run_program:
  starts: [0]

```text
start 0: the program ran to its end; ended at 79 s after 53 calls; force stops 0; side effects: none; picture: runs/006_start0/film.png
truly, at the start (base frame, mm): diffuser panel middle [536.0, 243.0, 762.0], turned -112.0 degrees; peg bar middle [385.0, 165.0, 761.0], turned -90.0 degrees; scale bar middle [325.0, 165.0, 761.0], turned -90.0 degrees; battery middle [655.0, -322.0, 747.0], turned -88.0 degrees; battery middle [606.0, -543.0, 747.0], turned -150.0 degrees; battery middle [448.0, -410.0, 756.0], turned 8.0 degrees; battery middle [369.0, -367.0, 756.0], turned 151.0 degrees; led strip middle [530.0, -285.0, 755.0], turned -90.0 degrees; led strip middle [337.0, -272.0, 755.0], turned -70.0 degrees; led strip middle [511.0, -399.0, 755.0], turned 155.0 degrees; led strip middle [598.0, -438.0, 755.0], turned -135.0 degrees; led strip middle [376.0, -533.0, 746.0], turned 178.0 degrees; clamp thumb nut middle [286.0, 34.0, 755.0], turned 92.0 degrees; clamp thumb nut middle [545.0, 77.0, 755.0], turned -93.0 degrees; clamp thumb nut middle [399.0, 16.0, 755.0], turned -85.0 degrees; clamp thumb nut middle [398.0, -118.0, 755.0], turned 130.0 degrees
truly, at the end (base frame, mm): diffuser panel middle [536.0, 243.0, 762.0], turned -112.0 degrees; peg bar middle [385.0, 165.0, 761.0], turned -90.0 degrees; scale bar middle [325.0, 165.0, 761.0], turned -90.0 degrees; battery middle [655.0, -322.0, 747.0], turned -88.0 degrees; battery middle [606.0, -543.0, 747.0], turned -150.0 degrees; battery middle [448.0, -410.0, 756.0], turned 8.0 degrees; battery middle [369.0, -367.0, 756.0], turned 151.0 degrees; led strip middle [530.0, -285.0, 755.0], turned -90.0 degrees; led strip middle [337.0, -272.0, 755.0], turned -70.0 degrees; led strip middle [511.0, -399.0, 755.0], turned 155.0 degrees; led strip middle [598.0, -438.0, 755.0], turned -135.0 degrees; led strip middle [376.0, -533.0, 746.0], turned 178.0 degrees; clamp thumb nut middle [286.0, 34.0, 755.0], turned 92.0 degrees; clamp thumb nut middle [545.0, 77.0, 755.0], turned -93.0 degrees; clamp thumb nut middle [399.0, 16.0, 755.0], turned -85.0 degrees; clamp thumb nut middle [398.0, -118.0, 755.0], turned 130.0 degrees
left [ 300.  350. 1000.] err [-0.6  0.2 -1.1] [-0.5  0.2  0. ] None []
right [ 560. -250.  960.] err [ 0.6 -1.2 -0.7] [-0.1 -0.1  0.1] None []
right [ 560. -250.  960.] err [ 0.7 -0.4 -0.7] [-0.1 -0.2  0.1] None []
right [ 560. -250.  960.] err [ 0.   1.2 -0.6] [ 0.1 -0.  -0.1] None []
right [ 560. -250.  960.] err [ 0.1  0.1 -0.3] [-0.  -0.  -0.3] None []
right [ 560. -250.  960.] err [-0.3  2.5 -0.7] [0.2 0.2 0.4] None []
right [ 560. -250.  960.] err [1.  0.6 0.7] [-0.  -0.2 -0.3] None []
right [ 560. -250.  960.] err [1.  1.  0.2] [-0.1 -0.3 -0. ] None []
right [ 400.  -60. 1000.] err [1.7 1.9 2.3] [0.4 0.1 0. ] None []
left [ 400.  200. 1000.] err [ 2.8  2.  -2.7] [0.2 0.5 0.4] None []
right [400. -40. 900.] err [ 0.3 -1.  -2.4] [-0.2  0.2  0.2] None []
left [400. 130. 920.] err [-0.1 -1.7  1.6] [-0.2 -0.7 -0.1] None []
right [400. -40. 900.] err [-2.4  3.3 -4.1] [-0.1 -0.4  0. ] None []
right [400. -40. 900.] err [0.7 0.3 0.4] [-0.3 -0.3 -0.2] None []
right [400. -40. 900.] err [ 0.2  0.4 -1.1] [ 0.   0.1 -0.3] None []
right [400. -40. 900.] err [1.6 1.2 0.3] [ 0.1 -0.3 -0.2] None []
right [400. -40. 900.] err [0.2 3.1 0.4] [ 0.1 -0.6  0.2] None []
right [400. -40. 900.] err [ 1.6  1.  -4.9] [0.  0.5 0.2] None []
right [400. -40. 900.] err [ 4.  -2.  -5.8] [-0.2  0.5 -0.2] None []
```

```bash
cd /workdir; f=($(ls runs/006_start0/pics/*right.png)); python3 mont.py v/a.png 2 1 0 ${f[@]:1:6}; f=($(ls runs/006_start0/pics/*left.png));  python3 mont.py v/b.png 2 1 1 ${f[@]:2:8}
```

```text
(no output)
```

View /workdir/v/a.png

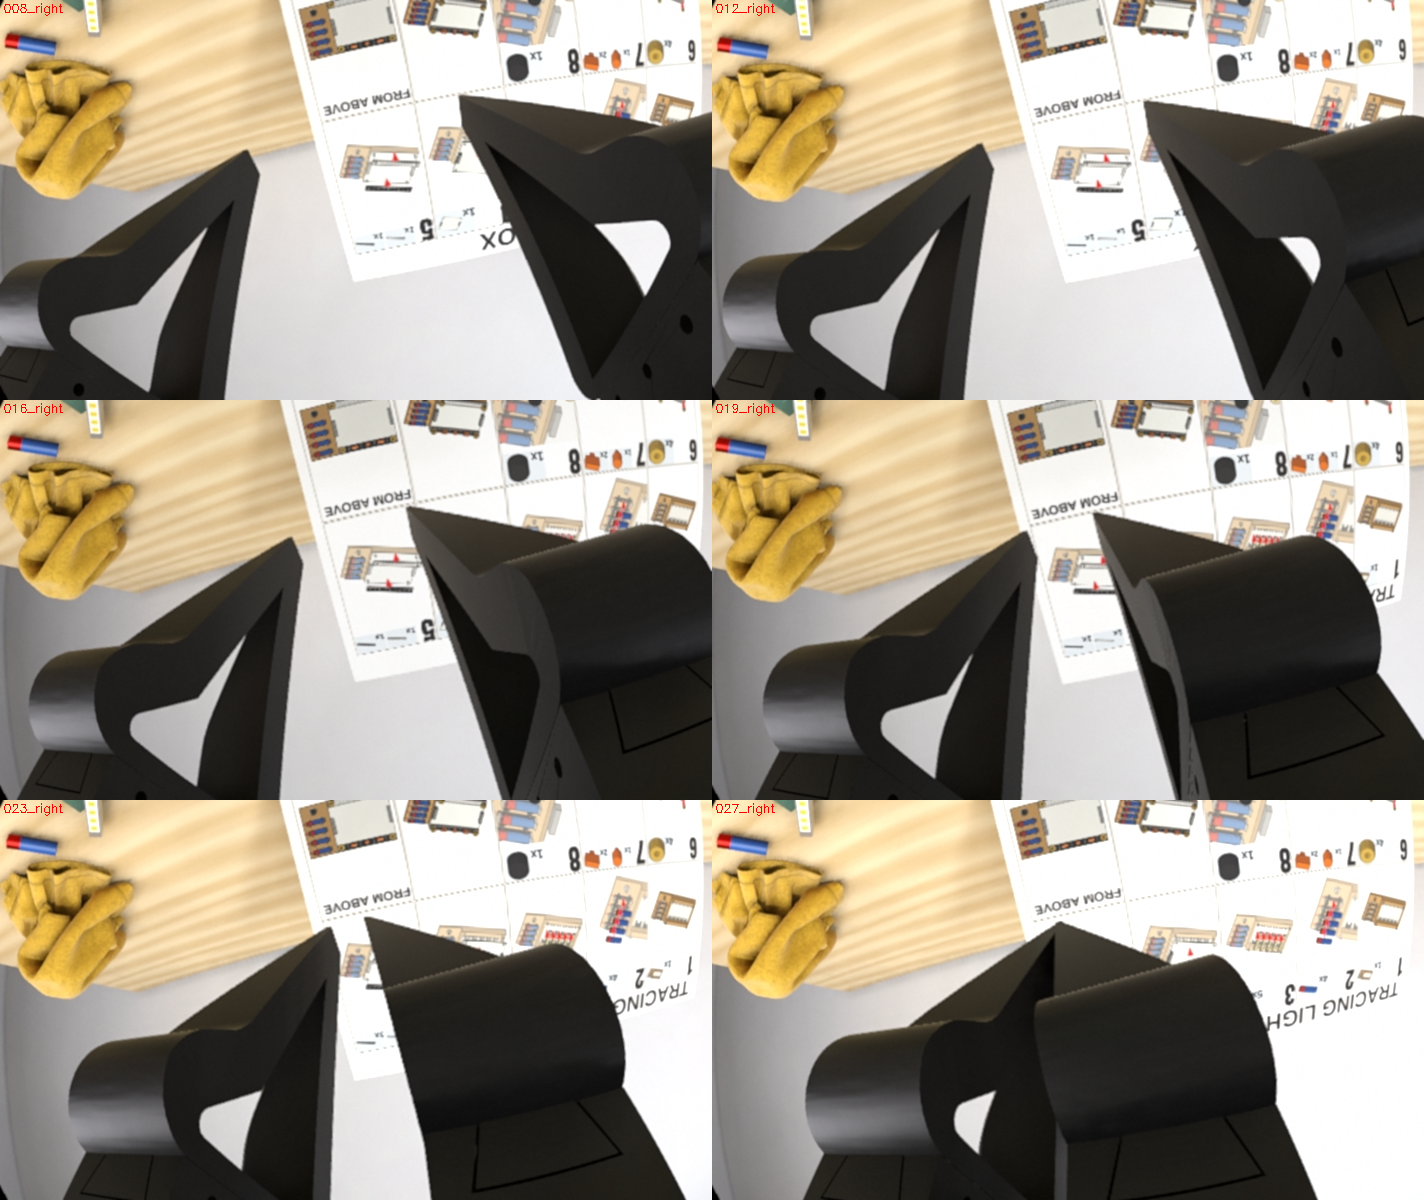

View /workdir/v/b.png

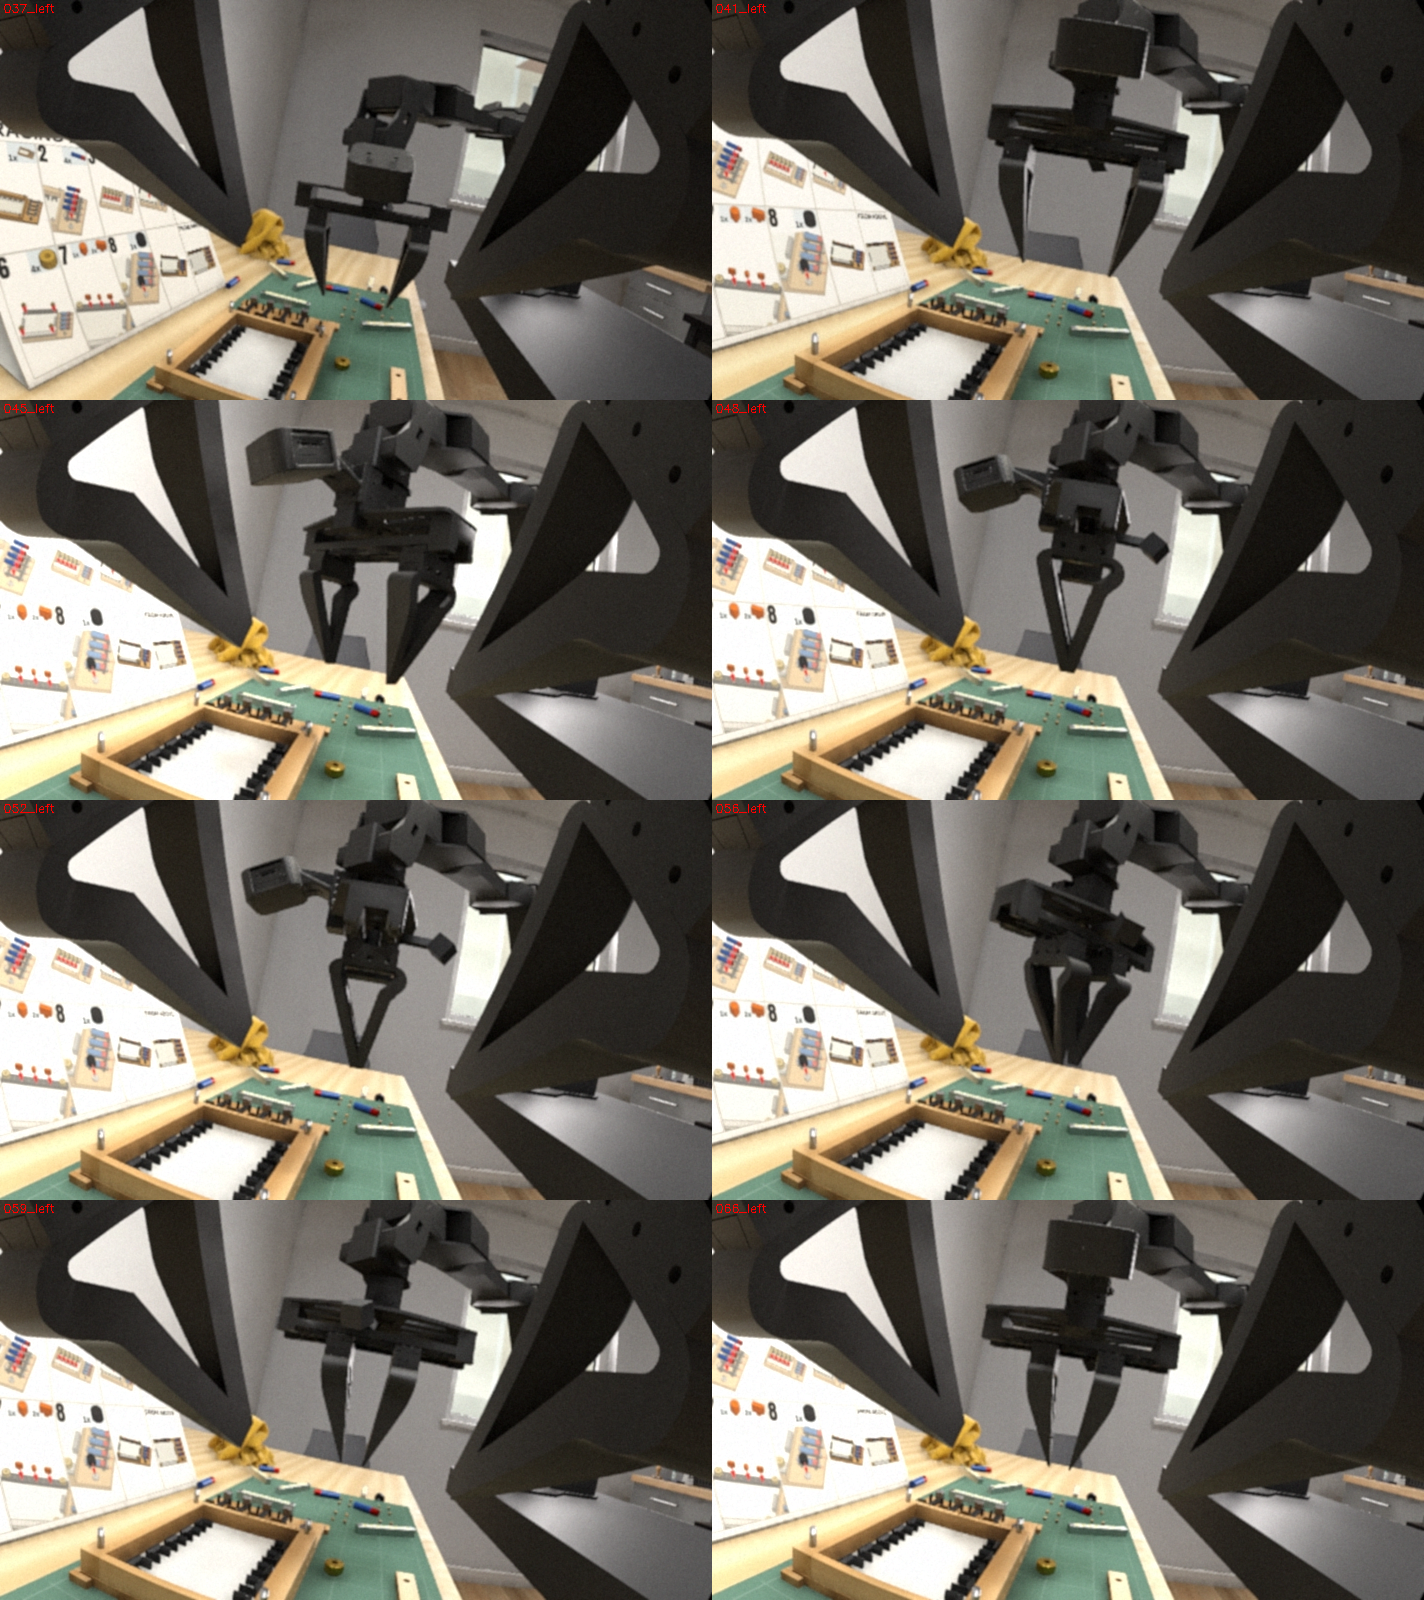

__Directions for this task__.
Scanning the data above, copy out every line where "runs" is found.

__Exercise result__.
start 0: the program ran to its end; ended at 79 s after 53 calls; force stops 0; side effects: none; picture: runs/006_start0/film.png
cd /workdir; f=($(ls runs/006_start0/pics/*right.png)); python3 mont.py v/a.png 2 1 0 ${f[@]:1:6}; f=($(ls runs/006_start0/pics/*left.png));  python3 mont.py v/b.png 2 1 1 ${f[@]:2:8}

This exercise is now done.